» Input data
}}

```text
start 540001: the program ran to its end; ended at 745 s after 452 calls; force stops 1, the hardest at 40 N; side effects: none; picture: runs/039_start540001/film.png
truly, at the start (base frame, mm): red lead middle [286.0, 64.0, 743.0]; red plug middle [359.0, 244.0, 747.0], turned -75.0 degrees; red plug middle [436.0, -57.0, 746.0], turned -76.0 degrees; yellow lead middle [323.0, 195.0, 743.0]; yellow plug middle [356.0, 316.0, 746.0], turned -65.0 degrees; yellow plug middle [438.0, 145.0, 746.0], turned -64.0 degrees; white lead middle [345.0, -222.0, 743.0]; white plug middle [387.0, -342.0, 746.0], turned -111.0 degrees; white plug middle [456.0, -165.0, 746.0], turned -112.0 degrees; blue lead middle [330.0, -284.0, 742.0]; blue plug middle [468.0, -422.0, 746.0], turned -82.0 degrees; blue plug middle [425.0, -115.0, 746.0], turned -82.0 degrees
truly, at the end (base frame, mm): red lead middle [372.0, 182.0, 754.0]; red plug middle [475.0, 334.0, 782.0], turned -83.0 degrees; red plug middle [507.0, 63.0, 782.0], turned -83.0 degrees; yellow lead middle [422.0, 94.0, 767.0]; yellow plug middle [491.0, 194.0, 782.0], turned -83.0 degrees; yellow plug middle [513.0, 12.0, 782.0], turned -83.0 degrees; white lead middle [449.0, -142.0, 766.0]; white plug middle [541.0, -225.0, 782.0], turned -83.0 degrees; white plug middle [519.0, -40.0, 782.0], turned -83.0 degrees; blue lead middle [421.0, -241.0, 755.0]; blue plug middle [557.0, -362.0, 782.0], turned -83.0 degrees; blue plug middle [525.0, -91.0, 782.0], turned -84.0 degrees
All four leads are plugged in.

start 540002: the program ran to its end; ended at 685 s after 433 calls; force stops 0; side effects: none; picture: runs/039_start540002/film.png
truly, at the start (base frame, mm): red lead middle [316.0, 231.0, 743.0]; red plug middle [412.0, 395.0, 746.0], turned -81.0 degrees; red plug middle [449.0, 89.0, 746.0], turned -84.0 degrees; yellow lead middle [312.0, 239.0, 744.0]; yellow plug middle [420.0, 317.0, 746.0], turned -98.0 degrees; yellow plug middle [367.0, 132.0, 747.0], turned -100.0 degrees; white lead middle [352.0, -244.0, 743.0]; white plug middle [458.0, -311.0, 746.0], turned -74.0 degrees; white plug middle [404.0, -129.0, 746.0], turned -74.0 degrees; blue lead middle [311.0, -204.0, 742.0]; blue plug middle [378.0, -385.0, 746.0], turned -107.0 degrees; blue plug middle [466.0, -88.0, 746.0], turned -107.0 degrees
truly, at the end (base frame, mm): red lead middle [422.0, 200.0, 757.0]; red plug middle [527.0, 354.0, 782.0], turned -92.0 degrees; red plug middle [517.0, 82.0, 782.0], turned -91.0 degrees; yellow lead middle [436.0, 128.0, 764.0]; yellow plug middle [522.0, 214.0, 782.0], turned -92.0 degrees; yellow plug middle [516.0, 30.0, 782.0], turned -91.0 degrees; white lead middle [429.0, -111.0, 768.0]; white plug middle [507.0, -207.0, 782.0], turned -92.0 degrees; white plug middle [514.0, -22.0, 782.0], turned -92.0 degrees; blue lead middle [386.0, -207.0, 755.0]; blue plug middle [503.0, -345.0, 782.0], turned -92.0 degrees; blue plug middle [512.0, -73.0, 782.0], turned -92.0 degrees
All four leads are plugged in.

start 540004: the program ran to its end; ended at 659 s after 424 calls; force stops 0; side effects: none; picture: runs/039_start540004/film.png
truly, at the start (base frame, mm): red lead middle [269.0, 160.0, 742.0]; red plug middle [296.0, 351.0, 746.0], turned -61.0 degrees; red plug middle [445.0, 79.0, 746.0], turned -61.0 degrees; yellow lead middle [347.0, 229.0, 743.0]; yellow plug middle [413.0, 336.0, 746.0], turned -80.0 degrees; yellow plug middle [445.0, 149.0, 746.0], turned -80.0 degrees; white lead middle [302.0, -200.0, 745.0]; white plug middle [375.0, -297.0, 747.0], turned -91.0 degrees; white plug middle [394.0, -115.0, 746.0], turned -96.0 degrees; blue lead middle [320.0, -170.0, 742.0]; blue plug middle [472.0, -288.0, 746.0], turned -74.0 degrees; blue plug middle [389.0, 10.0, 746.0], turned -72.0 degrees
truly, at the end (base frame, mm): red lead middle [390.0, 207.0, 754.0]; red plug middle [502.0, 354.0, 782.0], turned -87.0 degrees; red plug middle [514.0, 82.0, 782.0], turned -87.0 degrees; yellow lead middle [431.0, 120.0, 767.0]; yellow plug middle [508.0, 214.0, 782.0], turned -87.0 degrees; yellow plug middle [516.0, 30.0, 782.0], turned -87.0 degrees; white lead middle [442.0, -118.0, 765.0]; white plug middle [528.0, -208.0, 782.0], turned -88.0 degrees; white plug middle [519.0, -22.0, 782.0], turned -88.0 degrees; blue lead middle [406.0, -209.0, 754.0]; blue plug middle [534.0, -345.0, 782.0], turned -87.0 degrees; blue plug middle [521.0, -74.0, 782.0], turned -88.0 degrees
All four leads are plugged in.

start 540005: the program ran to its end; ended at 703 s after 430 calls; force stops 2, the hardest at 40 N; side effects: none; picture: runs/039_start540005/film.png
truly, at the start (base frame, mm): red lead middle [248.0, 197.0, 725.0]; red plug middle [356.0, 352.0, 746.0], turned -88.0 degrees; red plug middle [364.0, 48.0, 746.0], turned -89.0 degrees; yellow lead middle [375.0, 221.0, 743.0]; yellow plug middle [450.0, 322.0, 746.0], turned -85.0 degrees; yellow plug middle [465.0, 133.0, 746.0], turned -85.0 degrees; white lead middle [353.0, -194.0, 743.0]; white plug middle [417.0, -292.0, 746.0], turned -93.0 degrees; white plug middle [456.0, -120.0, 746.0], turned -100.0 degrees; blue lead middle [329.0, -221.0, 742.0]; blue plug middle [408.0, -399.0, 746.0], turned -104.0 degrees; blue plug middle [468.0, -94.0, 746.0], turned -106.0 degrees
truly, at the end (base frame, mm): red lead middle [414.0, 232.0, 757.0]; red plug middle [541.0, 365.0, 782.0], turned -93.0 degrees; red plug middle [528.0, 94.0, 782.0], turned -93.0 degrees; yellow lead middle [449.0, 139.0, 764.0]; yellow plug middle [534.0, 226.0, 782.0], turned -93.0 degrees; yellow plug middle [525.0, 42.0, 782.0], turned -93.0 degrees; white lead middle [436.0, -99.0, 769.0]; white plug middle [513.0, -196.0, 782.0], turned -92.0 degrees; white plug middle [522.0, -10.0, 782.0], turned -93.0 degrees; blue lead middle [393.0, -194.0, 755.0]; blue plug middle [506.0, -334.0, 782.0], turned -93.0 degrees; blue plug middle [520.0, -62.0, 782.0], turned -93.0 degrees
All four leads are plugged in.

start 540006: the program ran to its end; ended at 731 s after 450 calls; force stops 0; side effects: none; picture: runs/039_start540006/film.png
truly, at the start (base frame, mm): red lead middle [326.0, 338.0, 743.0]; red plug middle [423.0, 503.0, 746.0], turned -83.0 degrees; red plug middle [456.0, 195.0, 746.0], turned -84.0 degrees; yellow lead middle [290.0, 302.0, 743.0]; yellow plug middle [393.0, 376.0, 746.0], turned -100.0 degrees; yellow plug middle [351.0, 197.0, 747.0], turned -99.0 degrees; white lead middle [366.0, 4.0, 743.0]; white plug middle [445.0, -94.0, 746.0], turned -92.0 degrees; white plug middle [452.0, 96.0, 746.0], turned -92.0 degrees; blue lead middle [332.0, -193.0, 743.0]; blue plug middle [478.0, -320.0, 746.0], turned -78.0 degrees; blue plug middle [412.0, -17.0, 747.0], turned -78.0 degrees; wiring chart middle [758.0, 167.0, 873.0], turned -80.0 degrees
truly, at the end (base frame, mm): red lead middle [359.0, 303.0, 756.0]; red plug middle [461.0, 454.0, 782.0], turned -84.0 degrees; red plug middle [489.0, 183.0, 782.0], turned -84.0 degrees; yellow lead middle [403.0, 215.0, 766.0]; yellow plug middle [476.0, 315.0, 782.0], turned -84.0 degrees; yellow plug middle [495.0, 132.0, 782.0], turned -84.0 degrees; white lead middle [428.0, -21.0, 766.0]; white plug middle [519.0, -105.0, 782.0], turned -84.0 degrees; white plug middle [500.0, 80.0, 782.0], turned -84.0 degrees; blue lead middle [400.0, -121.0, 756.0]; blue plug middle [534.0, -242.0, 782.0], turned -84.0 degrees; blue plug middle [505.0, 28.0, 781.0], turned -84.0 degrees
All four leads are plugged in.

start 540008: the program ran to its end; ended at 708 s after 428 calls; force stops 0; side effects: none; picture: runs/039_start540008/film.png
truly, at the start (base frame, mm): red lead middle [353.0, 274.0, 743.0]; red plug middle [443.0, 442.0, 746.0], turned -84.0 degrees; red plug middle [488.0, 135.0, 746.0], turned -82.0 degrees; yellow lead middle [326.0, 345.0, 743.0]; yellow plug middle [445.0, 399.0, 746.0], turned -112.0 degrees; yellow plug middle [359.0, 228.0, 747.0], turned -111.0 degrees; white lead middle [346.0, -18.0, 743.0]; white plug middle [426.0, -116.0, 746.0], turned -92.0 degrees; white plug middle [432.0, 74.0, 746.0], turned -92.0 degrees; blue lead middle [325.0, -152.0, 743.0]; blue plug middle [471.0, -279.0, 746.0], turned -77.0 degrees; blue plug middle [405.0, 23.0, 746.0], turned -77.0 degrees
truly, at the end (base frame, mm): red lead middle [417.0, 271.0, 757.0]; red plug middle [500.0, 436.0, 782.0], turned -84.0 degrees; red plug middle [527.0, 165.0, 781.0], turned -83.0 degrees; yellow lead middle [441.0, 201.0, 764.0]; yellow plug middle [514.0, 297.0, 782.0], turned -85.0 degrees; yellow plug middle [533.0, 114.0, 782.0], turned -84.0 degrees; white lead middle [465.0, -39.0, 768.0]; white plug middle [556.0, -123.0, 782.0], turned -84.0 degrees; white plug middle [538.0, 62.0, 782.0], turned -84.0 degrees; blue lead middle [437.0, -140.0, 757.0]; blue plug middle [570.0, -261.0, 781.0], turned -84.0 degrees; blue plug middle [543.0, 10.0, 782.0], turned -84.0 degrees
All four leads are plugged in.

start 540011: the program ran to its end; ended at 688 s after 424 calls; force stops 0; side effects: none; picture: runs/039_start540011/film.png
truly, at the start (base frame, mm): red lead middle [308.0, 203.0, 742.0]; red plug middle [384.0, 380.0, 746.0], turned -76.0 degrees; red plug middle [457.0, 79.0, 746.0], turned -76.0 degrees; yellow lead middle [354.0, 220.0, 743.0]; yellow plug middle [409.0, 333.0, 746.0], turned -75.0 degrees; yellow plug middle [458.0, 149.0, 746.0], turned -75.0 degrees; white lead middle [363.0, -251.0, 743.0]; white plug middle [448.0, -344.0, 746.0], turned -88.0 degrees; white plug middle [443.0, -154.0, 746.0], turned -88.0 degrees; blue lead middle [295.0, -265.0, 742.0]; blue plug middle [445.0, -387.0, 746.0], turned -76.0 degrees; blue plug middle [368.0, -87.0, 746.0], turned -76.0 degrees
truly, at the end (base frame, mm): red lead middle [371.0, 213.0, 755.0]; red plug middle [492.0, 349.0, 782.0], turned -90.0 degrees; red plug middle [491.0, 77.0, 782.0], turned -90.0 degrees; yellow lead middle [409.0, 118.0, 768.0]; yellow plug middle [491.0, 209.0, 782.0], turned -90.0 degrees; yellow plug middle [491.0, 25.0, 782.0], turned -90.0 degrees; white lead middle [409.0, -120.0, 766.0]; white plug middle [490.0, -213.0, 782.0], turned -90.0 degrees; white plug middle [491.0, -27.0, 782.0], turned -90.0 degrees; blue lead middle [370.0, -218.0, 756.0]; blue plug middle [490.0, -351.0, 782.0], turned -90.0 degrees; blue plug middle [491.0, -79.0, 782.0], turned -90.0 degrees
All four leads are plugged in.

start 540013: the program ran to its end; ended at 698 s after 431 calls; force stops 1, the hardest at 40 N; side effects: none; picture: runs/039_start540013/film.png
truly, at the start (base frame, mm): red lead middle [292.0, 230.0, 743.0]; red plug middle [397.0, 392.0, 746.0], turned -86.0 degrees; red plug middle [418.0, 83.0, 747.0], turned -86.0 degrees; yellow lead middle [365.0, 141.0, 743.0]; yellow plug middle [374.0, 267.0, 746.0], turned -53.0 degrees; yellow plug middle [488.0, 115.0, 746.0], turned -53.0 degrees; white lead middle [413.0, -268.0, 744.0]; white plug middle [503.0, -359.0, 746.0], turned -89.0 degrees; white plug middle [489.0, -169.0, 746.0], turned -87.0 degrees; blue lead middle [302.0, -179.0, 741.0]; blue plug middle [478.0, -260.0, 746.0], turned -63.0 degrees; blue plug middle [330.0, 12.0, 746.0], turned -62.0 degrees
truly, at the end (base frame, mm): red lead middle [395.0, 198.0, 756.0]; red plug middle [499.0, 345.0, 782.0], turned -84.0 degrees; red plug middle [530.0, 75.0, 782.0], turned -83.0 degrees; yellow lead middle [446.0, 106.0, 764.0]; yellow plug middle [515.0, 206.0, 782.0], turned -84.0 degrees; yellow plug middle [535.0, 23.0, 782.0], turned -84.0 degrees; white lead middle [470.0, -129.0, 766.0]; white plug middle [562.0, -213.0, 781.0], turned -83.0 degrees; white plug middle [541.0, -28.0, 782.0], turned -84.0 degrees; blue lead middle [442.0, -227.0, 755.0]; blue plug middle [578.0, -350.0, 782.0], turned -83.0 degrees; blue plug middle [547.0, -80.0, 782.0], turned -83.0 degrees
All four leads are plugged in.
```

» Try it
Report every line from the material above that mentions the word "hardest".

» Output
start 540001: the program ran to its end; ended at 745 s after 452 calls; force stops 1, the hardest at 40 N; side effects: none; picture: runs/039_start540001/film.png
start 540005: the program ran to its end; ended at 703 s after 430 calls; force stops 2, the hardest at 40 N; side effects: none; picture: runs/039_start540005/film.png
start 540013: the program ran to its end; ended at 698 s after 431 calls; force stops 1, the hardest at 40 N; side effects: none; picture: runs/039_start540013/film.png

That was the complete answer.